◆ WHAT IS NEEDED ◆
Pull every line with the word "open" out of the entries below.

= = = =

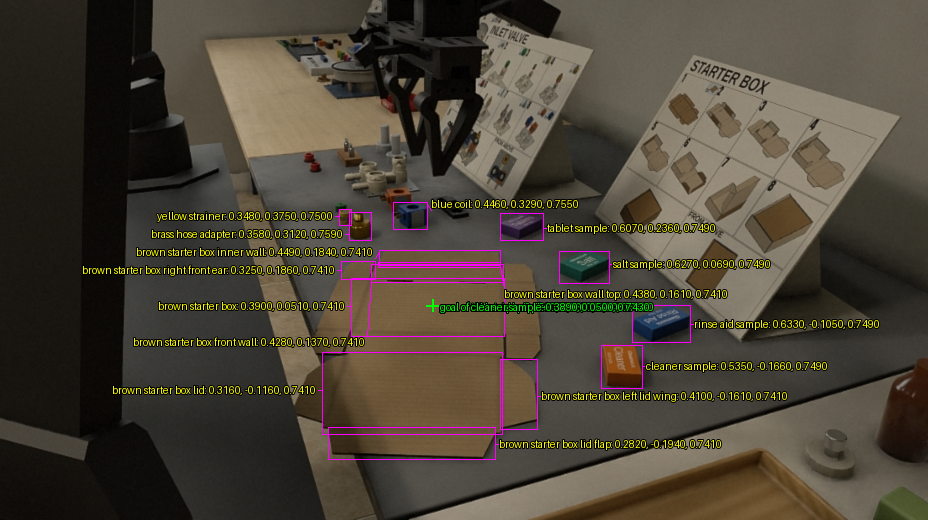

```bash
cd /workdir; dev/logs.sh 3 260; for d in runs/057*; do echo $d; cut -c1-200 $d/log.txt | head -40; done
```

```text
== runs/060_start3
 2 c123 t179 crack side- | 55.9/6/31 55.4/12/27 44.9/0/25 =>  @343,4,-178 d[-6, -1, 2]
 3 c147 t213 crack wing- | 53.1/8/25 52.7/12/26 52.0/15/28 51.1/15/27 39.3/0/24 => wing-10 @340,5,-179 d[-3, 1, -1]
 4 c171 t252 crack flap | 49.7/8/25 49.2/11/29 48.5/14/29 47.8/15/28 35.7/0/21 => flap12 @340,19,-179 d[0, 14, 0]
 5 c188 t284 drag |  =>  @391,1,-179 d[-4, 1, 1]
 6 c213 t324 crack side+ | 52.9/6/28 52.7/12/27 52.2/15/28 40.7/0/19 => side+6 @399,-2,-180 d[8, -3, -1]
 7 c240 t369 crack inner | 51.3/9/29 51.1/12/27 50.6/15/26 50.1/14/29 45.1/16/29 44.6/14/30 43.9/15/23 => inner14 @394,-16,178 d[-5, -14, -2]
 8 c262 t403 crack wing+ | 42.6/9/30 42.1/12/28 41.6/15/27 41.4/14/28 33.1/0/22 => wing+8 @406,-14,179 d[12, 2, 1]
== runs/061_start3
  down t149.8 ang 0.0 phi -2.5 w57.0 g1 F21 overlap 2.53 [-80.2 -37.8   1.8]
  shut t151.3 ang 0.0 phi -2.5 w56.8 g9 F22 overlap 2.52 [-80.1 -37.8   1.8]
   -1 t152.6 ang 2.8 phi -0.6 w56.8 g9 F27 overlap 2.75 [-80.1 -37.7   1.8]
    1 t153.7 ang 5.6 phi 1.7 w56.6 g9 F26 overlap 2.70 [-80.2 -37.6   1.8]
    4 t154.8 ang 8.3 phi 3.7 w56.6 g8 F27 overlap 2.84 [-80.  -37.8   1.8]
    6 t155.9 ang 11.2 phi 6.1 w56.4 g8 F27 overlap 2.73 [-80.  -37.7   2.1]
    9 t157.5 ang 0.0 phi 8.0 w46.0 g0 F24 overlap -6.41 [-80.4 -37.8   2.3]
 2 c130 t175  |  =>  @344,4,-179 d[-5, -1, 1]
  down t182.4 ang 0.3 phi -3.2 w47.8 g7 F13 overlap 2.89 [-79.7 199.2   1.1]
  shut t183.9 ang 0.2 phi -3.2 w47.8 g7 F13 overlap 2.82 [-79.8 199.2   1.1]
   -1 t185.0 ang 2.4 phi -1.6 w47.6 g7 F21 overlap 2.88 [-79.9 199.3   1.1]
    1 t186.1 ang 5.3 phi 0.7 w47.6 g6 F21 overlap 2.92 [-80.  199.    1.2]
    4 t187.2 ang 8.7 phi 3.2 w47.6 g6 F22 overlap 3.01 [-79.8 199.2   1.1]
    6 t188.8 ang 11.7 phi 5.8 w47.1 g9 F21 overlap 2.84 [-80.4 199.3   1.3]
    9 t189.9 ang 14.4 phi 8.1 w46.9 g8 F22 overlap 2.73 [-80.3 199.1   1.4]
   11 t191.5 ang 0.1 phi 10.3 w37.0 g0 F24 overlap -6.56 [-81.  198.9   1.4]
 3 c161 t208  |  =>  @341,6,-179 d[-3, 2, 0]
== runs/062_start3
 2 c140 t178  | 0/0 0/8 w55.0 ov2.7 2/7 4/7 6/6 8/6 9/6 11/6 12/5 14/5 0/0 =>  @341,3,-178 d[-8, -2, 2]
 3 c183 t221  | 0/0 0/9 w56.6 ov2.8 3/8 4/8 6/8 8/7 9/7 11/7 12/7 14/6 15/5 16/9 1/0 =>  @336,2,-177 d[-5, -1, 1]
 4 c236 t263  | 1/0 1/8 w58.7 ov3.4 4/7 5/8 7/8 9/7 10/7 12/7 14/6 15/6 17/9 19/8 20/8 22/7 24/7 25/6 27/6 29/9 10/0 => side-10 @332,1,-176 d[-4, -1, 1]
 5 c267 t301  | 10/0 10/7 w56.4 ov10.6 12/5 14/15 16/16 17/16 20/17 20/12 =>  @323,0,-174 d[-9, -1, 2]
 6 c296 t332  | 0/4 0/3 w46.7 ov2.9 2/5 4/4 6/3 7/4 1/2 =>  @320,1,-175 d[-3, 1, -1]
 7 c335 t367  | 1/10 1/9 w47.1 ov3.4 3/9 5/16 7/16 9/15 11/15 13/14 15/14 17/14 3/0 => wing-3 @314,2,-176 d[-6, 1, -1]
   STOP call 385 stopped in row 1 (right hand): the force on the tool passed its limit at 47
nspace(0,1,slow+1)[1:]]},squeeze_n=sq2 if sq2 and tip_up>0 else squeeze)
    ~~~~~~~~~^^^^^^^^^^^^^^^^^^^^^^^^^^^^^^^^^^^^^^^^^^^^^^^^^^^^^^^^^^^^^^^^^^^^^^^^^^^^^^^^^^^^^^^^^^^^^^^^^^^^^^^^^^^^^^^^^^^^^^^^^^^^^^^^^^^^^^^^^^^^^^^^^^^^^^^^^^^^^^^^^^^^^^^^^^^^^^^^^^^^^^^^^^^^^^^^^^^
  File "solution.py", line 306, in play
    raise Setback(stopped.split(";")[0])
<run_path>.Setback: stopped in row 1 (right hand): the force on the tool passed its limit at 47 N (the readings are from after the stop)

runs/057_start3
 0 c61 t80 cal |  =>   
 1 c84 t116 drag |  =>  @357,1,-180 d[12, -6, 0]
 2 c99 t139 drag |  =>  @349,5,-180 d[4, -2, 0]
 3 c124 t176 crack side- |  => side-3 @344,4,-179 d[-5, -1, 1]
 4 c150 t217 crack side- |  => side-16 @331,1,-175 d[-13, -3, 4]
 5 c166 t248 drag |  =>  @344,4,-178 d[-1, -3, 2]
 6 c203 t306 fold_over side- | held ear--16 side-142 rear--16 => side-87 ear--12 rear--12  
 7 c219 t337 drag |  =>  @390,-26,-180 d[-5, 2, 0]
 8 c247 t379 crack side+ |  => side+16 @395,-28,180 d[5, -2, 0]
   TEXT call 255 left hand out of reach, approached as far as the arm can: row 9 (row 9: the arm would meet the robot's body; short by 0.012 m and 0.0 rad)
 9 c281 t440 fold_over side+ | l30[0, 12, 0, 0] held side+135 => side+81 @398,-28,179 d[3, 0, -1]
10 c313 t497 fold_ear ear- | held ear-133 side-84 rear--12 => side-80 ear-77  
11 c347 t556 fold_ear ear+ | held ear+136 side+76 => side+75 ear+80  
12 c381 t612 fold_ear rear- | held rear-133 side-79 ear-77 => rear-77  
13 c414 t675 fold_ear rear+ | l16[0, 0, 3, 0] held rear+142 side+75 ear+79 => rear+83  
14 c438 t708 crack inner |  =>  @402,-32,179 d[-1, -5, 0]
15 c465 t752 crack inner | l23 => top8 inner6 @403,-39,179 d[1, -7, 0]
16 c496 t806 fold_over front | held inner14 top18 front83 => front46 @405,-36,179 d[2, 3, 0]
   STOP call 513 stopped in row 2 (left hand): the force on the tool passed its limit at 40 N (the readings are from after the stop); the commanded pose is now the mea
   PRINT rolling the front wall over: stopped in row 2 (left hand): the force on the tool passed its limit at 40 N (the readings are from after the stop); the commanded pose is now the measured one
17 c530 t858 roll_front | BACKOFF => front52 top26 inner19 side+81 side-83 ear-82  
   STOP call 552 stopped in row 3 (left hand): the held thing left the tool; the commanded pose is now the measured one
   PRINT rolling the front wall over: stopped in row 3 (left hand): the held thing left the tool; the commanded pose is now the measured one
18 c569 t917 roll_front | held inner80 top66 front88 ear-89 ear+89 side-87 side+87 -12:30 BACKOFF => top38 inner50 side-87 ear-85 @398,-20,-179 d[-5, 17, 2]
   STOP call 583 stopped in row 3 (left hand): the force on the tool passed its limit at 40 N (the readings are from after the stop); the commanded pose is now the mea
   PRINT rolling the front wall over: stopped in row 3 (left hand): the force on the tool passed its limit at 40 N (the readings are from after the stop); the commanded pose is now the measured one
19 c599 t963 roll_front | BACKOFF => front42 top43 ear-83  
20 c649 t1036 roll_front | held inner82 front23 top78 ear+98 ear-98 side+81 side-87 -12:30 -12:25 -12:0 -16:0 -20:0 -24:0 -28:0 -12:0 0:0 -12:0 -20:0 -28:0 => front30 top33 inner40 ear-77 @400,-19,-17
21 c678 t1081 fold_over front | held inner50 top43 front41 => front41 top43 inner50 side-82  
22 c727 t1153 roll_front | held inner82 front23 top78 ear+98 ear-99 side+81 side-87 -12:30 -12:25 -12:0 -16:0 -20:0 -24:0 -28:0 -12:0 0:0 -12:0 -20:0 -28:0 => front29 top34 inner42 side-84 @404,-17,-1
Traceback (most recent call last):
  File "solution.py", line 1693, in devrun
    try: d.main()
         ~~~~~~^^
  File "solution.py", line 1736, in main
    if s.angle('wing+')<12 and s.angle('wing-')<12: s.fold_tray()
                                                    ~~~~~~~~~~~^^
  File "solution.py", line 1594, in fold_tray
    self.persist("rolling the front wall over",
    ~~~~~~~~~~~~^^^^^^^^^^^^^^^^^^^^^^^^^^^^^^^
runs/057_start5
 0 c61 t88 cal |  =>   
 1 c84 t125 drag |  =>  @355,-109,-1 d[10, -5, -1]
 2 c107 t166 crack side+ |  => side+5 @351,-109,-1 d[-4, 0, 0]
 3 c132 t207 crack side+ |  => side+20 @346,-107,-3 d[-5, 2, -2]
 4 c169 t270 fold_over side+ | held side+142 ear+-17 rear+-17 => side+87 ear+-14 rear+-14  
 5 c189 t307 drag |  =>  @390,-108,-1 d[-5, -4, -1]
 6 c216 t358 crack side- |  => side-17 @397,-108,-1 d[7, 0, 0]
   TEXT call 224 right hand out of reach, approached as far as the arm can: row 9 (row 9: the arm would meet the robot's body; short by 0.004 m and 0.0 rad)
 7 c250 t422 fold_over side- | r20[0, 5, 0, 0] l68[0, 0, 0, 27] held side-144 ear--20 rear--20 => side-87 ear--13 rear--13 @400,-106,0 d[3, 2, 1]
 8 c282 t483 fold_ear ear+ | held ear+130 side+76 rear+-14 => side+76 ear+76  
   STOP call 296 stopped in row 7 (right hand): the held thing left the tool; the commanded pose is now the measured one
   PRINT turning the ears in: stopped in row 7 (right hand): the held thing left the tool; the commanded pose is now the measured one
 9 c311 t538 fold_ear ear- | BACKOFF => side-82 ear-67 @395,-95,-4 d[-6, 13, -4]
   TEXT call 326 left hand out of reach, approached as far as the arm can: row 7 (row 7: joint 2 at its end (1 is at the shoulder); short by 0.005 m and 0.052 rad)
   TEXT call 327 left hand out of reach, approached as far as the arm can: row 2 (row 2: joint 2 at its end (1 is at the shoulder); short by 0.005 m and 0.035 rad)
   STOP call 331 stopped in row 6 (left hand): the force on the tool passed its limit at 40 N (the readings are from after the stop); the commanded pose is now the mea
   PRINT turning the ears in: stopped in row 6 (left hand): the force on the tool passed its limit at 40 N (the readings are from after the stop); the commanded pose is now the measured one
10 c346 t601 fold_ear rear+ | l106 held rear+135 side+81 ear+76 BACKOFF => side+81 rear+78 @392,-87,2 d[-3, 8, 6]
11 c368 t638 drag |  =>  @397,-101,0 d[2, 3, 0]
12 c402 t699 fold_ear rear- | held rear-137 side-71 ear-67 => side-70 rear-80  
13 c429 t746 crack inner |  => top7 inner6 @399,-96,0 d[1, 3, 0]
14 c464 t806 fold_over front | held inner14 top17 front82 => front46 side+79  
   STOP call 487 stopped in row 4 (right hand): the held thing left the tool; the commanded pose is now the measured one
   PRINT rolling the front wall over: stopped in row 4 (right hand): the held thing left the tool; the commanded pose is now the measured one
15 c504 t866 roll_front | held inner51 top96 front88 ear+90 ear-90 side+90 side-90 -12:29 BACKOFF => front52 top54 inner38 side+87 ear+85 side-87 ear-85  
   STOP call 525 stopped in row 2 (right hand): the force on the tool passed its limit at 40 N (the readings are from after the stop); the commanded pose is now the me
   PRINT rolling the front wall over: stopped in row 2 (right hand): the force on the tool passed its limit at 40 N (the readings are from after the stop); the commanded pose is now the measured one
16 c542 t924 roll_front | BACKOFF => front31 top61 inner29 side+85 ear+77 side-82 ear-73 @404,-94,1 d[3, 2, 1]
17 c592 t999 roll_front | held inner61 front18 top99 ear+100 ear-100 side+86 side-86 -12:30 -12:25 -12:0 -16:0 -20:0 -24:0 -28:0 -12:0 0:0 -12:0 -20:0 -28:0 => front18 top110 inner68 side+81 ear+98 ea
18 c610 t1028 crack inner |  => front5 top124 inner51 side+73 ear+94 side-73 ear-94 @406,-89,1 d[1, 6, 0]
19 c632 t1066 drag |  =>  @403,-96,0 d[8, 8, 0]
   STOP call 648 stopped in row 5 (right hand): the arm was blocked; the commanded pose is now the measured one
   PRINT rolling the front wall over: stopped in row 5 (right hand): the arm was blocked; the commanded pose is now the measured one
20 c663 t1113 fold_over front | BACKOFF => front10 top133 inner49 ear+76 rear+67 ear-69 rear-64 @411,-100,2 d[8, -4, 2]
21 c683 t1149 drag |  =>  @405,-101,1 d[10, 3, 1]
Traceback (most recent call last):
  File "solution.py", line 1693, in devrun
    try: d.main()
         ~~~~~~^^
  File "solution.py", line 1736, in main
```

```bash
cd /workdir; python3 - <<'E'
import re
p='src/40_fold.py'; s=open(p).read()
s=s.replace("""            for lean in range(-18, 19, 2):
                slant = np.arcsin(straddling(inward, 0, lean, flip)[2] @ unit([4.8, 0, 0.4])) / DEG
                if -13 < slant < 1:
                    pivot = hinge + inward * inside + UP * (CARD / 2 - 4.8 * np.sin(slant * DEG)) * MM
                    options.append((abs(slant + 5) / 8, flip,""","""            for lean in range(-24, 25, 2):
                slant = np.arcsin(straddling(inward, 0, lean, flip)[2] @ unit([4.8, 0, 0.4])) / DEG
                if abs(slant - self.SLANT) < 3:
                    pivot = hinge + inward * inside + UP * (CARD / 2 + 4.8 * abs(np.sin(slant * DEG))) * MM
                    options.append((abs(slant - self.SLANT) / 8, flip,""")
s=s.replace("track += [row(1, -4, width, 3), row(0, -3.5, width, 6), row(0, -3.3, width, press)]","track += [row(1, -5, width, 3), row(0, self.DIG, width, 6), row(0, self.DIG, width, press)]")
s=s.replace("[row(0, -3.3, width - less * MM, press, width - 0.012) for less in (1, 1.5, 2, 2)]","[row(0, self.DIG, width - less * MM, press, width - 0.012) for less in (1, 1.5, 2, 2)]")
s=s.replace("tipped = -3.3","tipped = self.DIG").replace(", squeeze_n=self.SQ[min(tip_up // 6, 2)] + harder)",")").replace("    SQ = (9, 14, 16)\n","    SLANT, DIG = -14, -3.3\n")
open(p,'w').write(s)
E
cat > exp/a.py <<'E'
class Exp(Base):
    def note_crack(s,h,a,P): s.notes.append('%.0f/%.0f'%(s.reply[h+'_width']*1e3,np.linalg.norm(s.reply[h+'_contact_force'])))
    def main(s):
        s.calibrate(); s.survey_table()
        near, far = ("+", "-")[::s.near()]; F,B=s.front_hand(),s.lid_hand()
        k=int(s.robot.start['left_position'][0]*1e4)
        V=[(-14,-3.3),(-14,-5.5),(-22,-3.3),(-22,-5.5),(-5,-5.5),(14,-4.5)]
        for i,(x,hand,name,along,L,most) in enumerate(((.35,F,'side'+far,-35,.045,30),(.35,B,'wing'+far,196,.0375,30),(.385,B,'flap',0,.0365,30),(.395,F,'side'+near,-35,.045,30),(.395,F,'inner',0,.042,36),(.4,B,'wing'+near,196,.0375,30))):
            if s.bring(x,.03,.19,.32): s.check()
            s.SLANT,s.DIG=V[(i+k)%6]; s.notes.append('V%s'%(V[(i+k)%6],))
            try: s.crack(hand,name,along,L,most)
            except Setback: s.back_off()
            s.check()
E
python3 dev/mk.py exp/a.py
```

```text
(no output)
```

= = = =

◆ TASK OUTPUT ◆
p='src/40_fold.py'; s=open(p).read()
open(p,'w').write(s)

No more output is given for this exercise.